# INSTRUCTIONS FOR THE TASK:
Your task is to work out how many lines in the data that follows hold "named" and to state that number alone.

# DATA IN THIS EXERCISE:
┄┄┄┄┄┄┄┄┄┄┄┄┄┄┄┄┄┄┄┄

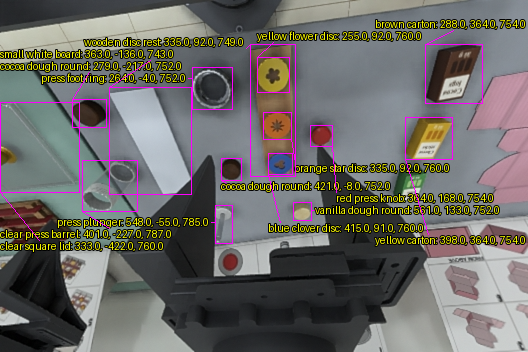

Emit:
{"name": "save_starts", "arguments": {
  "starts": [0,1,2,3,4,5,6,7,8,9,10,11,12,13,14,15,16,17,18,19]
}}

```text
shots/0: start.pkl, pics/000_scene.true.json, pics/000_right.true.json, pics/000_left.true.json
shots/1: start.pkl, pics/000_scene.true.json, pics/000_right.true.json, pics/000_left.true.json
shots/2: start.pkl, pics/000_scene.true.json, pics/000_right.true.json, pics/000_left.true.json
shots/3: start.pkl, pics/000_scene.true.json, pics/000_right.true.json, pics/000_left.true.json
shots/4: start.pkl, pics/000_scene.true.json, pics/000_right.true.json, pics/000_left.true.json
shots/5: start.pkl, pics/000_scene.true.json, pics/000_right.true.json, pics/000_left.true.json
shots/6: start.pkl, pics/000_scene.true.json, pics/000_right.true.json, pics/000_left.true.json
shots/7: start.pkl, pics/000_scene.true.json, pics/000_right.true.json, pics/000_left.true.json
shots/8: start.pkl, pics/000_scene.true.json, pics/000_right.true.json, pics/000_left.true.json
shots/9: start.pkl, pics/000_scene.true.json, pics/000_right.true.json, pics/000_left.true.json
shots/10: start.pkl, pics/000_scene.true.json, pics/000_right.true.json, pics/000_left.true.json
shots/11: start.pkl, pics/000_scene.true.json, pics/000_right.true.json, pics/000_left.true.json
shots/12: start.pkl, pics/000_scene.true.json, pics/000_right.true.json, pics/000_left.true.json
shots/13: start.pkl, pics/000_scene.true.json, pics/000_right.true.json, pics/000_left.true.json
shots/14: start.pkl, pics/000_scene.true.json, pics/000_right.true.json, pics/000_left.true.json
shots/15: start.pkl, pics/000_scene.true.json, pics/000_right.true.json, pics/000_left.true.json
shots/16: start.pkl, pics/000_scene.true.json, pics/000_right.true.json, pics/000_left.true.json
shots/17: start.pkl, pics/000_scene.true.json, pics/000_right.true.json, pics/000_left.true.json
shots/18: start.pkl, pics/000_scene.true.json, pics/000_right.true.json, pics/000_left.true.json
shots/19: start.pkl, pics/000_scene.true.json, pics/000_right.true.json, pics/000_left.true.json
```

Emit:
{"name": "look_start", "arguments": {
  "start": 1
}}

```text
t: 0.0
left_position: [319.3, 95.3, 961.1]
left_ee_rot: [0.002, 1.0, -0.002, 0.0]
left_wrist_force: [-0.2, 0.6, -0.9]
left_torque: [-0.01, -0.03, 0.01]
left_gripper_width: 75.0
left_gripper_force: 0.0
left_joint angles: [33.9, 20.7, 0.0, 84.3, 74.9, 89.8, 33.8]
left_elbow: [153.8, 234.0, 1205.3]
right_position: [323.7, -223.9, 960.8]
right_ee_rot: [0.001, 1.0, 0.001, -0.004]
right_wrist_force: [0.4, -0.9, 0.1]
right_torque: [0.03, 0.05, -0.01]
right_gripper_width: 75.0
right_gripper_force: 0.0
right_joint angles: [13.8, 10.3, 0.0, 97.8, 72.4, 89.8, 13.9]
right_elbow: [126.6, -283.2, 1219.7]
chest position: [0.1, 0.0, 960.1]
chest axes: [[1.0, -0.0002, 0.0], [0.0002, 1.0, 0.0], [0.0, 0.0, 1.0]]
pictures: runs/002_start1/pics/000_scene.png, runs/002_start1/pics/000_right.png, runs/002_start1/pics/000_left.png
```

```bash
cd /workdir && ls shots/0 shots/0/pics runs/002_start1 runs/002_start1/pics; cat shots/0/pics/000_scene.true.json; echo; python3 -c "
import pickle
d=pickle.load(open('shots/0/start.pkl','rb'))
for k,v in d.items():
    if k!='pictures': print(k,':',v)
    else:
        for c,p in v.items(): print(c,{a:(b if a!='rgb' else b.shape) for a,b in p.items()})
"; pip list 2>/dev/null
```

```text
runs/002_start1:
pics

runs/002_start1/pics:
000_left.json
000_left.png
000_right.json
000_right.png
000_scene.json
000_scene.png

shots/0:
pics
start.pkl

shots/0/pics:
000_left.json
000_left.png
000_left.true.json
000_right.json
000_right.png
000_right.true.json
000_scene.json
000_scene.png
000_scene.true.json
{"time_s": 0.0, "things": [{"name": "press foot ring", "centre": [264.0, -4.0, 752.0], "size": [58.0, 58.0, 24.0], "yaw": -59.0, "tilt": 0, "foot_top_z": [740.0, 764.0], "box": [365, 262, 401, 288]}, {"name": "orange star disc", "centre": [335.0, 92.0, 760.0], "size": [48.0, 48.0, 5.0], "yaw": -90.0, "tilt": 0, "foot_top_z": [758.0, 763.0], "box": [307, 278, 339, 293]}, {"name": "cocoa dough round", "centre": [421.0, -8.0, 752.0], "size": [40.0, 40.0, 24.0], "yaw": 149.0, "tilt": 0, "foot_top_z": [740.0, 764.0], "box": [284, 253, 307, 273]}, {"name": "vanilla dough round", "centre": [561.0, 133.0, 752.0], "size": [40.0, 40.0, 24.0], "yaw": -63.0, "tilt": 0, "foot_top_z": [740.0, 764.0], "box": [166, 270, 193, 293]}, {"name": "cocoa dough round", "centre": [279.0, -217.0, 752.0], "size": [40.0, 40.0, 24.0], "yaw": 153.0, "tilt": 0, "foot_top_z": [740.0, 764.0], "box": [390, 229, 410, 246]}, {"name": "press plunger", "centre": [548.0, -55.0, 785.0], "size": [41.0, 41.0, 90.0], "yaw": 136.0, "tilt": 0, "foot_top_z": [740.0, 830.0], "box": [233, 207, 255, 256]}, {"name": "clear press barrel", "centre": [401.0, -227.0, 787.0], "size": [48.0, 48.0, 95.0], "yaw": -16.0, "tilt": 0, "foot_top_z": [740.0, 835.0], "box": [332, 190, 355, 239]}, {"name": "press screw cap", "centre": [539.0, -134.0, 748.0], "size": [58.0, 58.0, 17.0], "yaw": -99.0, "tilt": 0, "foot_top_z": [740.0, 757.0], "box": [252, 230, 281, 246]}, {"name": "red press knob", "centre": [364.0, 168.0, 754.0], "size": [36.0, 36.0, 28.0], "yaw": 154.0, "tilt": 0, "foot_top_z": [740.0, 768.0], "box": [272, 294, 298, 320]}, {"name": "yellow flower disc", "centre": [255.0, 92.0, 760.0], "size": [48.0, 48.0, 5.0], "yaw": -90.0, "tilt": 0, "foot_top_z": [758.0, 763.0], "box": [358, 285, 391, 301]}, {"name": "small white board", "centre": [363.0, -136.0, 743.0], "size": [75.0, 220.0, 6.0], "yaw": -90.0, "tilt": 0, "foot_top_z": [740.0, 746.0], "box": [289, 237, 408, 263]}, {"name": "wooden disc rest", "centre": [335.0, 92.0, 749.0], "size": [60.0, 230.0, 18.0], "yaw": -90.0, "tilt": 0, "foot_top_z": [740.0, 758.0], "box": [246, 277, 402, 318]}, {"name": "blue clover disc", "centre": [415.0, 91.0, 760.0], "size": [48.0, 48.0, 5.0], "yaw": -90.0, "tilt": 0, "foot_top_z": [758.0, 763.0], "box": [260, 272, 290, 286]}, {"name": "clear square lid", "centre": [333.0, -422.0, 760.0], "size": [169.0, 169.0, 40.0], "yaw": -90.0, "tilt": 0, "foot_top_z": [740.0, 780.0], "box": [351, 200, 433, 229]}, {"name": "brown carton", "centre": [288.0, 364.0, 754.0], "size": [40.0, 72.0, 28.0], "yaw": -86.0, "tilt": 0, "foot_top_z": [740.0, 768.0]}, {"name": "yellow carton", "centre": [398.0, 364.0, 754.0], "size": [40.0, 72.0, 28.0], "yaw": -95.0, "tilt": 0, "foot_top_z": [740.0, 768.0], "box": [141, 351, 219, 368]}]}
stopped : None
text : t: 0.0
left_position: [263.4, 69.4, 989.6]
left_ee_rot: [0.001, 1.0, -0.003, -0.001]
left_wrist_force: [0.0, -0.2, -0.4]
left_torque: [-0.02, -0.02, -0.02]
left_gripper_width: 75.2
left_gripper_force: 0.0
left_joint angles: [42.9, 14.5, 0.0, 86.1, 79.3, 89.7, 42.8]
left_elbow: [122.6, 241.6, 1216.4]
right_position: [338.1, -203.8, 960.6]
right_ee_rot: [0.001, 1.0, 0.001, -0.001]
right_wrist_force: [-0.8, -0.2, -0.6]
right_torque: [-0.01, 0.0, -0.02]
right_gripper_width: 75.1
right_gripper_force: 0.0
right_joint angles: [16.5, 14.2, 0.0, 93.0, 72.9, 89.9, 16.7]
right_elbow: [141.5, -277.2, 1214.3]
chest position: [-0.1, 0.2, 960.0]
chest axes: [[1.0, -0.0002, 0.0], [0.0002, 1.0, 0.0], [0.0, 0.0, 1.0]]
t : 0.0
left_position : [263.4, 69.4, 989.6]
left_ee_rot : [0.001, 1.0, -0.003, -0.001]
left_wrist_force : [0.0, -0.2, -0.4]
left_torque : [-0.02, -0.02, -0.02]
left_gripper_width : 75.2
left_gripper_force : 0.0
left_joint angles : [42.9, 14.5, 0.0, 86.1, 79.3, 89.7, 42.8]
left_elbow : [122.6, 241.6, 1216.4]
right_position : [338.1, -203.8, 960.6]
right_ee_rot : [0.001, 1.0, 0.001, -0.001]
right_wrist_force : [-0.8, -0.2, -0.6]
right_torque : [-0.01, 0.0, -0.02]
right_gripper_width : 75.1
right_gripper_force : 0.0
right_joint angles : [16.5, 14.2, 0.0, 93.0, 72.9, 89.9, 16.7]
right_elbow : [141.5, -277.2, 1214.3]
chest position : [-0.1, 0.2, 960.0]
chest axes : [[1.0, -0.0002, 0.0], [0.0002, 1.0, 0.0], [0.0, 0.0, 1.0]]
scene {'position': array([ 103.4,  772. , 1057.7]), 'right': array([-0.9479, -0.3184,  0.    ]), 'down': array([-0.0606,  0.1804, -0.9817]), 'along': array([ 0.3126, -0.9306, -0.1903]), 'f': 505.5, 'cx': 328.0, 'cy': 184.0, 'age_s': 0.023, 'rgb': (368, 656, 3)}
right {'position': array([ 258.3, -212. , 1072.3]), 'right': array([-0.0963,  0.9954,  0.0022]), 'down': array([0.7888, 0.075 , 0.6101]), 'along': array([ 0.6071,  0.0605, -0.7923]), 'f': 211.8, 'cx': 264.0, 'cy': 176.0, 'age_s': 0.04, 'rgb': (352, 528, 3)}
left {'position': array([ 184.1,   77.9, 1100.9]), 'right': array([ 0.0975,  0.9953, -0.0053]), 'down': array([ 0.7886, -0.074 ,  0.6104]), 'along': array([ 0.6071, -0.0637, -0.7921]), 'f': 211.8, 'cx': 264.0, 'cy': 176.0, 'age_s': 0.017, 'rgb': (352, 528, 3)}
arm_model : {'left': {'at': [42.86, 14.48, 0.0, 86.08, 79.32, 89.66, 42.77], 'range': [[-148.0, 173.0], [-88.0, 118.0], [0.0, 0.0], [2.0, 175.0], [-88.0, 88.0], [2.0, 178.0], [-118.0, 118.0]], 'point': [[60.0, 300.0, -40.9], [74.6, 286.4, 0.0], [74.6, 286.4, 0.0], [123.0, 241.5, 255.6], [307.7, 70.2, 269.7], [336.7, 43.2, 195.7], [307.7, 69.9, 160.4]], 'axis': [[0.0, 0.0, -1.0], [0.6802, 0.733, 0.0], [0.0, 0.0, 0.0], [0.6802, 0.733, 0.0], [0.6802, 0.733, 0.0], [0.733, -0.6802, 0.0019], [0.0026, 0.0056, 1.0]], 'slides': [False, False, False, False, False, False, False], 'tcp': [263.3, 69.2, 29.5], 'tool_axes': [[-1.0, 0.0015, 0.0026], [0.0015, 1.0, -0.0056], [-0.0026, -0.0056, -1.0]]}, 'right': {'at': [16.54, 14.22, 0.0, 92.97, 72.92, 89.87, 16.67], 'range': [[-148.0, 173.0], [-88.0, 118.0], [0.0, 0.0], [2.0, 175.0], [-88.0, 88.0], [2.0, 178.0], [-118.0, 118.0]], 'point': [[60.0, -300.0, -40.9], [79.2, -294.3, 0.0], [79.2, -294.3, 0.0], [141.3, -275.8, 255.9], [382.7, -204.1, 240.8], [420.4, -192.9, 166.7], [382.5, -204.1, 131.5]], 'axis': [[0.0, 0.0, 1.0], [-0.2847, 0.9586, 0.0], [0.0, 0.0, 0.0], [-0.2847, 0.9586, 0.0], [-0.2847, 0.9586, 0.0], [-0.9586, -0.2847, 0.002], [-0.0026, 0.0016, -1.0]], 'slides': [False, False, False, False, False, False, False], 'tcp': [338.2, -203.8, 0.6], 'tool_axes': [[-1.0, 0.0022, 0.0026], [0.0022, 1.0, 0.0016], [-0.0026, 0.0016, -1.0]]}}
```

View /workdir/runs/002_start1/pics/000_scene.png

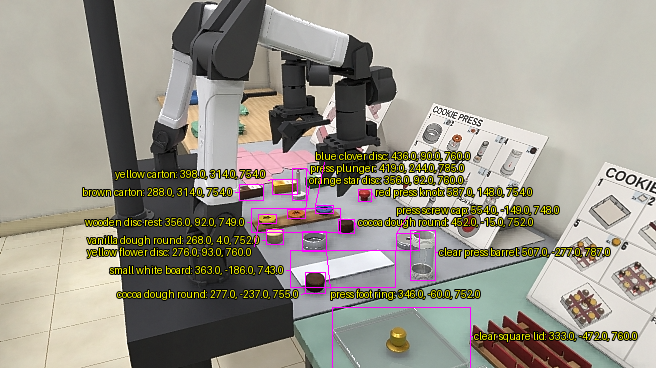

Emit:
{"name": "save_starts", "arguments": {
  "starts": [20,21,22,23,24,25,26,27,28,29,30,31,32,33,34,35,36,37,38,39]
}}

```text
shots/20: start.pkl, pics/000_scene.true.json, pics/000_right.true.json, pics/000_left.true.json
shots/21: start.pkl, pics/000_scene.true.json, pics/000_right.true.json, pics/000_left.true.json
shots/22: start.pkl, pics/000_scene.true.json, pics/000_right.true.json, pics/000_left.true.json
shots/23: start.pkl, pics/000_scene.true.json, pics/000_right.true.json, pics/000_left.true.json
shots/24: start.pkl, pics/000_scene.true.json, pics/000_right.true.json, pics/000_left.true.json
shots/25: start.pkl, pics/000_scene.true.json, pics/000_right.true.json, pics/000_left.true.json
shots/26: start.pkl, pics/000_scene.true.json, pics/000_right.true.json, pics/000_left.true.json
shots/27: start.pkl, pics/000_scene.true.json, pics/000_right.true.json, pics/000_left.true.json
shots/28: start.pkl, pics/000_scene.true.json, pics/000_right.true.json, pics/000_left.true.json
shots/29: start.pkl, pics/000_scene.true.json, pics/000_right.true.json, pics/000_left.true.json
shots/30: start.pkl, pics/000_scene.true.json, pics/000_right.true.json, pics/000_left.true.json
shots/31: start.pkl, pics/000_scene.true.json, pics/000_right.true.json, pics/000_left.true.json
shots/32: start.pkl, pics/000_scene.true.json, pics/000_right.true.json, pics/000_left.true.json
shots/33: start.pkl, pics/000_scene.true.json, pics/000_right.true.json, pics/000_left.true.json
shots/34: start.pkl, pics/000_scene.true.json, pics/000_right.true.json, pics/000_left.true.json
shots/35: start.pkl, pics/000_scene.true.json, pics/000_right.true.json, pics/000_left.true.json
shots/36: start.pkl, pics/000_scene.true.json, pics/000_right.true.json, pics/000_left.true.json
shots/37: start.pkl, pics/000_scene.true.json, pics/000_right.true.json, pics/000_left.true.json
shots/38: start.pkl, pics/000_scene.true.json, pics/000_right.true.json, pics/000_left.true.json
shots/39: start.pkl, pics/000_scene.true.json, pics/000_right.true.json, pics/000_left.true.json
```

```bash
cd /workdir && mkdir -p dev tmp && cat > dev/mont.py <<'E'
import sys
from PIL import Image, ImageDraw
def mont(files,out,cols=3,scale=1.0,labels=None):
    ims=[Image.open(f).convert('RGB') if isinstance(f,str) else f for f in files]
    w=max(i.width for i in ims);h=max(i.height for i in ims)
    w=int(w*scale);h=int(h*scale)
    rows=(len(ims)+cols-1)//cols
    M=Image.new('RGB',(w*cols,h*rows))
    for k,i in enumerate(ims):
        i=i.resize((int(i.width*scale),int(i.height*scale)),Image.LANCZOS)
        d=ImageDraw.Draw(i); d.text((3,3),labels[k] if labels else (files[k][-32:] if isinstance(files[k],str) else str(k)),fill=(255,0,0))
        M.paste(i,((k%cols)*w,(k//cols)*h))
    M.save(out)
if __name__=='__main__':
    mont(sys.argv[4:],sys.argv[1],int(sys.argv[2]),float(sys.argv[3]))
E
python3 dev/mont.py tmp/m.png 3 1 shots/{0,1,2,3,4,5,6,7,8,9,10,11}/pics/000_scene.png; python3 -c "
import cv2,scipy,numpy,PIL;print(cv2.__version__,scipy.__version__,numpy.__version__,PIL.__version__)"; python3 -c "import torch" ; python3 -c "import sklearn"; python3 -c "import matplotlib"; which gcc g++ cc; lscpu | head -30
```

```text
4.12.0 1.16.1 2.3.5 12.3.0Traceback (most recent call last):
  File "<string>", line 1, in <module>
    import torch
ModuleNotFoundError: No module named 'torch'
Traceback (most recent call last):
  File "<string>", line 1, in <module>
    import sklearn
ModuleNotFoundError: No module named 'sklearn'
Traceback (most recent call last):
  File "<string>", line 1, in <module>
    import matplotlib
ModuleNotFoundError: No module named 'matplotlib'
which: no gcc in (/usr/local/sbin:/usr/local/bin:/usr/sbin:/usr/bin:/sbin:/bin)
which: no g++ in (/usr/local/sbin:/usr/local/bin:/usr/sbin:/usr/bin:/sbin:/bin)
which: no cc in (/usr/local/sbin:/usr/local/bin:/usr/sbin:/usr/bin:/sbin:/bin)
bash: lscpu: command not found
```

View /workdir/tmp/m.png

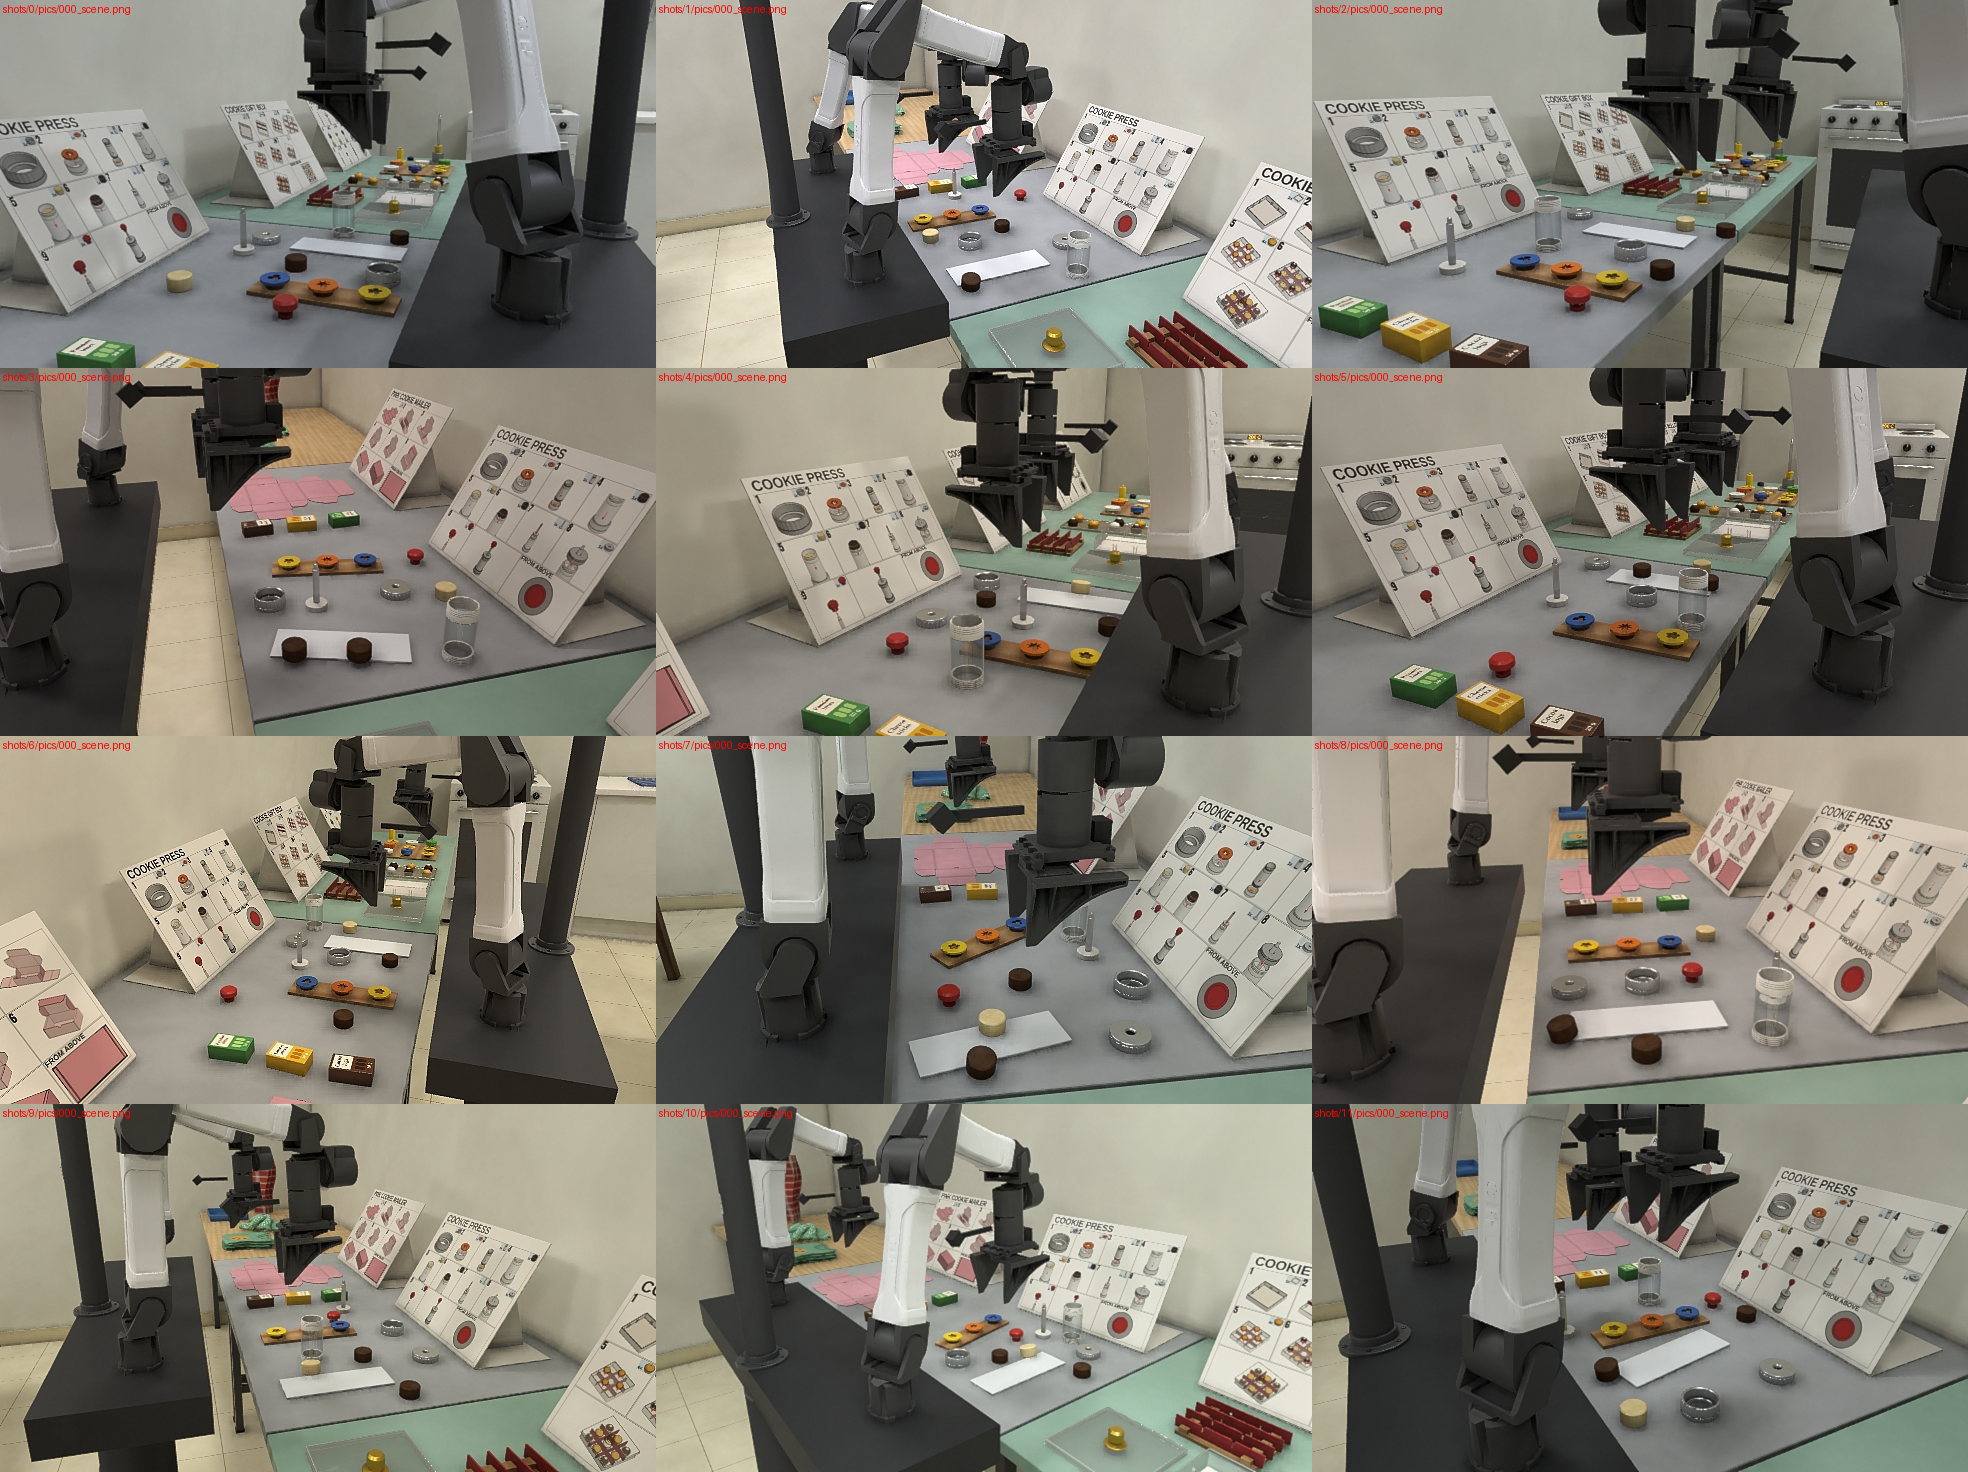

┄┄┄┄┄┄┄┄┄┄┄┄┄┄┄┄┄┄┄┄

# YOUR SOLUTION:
3